Karena Cinta

Karena Cinta
Part 134#MALAM SUNYI


__ADS_3

Merasa tidak ada yang bisa dibicarakan lagi akhirnya Bryant memilih menjemput mimpi. Pria itu bahkan tidak menanggapi panggilan sang istri yang masih berusaha merayu agar tidak marah lagi tapi malam ini hanya ada diam. Apalagi raga begitu lelah dengan setelah pekerjaan yang menyita tenaga dan pikiran seharian.


Malam yang temaram menyambut gelapnya sisa waktu tanpa penundaan membawa rasa dari pelabuhan hati. Entah sang waktu yang pergi melewati batas atau takdir memeluk kehidupan nyata. Siapa yang akan menerima fakta dari kesalahan milik diri sendiri?


Dalam prinsip agama Islam menikah dan memiliki anak adalah salah satu tujuan hidup seseorang agar mencapai kebahagiaan dan melestarikan keberlansungan hidup manusia. Jadi ketika seorang suami mendambakan keturunan dari istrinya yang sah, tentu bukan sebuah kejahatan.

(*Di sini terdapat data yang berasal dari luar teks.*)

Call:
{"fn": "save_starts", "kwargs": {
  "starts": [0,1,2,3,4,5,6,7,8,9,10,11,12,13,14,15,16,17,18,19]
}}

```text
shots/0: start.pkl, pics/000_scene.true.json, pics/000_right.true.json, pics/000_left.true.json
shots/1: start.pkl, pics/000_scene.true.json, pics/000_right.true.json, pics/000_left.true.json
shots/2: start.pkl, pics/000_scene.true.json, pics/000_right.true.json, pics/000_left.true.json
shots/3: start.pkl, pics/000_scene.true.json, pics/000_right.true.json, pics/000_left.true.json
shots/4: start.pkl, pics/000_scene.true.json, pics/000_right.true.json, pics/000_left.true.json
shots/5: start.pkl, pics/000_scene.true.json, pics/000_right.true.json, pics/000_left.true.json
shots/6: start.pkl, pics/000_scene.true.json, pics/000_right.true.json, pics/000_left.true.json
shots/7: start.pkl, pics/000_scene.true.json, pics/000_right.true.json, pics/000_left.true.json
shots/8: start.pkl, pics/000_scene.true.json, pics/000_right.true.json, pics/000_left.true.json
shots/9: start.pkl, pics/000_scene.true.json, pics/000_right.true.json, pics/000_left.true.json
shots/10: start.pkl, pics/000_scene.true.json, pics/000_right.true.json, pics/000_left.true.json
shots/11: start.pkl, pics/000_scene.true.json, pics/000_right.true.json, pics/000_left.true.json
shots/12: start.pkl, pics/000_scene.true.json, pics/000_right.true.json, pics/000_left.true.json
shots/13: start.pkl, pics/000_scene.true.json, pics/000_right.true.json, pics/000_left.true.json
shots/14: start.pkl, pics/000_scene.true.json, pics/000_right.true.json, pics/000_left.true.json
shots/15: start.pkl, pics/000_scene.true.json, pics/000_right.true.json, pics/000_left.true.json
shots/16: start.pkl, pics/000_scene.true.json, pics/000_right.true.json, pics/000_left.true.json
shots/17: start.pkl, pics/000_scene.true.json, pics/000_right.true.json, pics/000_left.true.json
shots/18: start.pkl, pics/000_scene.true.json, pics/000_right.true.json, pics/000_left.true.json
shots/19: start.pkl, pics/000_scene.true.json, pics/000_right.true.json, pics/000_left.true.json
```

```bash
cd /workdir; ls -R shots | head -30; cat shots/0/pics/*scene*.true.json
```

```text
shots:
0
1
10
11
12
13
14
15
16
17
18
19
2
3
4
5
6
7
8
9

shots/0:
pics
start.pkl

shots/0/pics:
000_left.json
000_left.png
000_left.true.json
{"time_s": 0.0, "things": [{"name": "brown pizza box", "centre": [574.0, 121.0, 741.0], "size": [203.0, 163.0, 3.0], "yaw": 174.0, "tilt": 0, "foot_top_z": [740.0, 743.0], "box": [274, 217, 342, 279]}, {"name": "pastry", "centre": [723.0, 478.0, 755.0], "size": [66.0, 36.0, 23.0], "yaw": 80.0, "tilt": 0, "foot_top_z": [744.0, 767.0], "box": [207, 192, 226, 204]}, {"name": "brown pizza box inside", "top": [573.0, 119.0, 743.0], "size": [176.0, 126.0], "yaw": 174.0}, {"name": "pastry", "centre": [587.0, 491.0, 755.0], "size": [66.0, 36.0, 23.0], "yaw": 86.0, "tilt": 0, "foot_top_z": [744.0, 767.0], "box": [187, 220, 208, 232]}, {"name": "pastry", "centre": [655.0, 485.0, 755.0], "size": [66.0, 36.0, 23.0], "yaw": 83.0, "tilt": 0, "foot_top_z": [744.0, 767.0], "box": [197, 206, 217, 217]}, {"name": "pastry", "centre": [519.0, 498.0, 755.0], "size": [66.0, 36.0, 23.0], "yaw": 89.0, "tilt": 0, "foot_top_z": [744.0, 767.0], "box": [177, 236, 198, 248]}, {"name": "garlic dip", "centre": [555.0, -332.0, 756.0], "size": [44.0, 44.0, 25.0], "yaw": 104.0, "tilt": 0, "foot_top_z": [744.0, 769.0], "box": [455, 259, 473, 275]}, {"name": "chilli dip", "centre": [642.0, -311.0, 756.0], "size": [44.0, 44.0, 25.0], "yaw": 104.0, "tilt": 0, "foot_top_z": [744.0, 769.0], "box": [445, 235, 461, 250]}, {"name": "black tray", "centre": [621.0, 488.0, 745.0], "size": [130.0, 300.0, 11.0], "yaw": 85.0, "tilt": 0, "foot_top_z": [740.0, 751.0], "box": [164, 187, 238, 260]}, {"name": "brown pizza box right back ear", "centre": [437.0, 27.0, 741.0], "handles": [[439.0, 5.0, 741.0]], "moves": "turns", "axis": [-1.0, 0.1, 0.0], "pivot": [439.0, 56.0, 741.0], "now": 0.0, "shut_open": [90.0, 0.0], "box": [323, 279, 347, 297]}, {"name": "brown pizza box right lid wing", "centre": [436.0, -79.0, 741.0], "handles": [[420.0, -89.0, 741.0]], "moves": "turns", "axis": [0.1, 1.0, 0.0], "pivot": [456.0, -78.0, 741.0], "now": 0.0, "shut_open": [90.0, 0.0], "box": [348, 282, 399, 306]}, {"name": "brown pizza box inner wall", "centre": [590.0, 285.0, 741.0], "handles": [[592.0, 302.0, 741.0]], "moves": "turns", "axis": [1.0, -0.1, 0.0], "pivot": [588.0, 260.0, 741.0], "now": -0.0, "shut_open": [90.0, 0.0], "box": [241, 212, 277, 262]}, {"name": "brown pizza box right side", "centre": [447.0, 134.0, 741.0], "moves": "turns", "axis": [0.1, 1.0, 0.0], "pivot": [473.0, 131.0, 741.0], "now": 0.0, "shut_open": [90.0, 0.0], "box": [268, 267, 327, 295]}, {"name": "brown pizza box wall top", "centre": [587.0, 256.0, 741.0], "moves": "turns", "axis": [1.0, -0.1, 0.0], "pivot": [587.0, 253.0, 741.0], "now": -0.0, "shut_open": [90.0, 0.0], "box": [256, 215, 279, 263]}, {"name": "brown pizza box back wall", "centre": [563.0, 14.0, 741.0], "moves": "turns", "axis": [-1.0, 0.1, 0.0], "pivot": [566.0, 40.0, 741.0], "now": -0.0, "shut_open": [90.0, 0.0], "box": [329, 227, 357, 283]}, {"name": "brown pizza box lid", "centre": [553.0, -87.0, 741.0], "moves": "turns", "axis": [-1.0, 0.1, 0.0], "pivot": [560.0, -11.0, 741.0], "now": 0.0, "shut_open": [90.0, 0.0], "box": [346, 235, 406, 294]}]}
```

Namun sayangnya, masih ada diantara anggota keluarga yang melupakan hakikat dan tujuan pernikahan itu sendiri. Sebenarnya setiap pasangan mendambakan rumah tangga bahagia, hubungan antara suami dan istri serta anak-anak terjalin harmonis. Saling mendukung dalam suka dan duka. Apalagi bagi orang beriman kebahagiaan rumah tangga diharapkan tidak hanya di dunia melainkan sampai ke surga.


Namun dalam realita kehidupan sehari-hari tentunya tidak semua keluarga dapat meraih status keluarga yang bahagia, banyak keluarga yang menghadapi masalah dalam berkeluarga. Bahkan dari hasil sebuah penelitian menyebutkan bahwa keluarga yang bahagia yaitu keluarga yang penuh kasih sayang dan memiliki hubungan baik antara orangtua dan anak hanya sedikit sekali yakni sekitar lima persen.


Sedangkan sisanya sembilan puluh lima persen memiliki gangguan psikologis karena anak berada dalam keluarga yang tidak bahagia dan keluarga yang memiliki hubungan buruk antara anak dan orangtua. Sebab pelaksanaan tugas dan peran tidak seimbang menyebabkan masalah baru muncul dalam kehidupan keluarga.


Selain itu seringkali pasangan kurang rasa saling pengertian, perhatian, kasih sayang, senda gurau dan kebersamaan. Syaikh Sulaiman Ar-ruhaili menjelaskan kunci-kunci kebahagiaan rumah tangga. Pertama, mengokohkan keimanan dan amal saleh. Konsep iman dan amal saleh tergambar dari ayat-ayat Alquran, Allah swt sering menyebutkan dengan menggandengkan kata iman dan amal saleh.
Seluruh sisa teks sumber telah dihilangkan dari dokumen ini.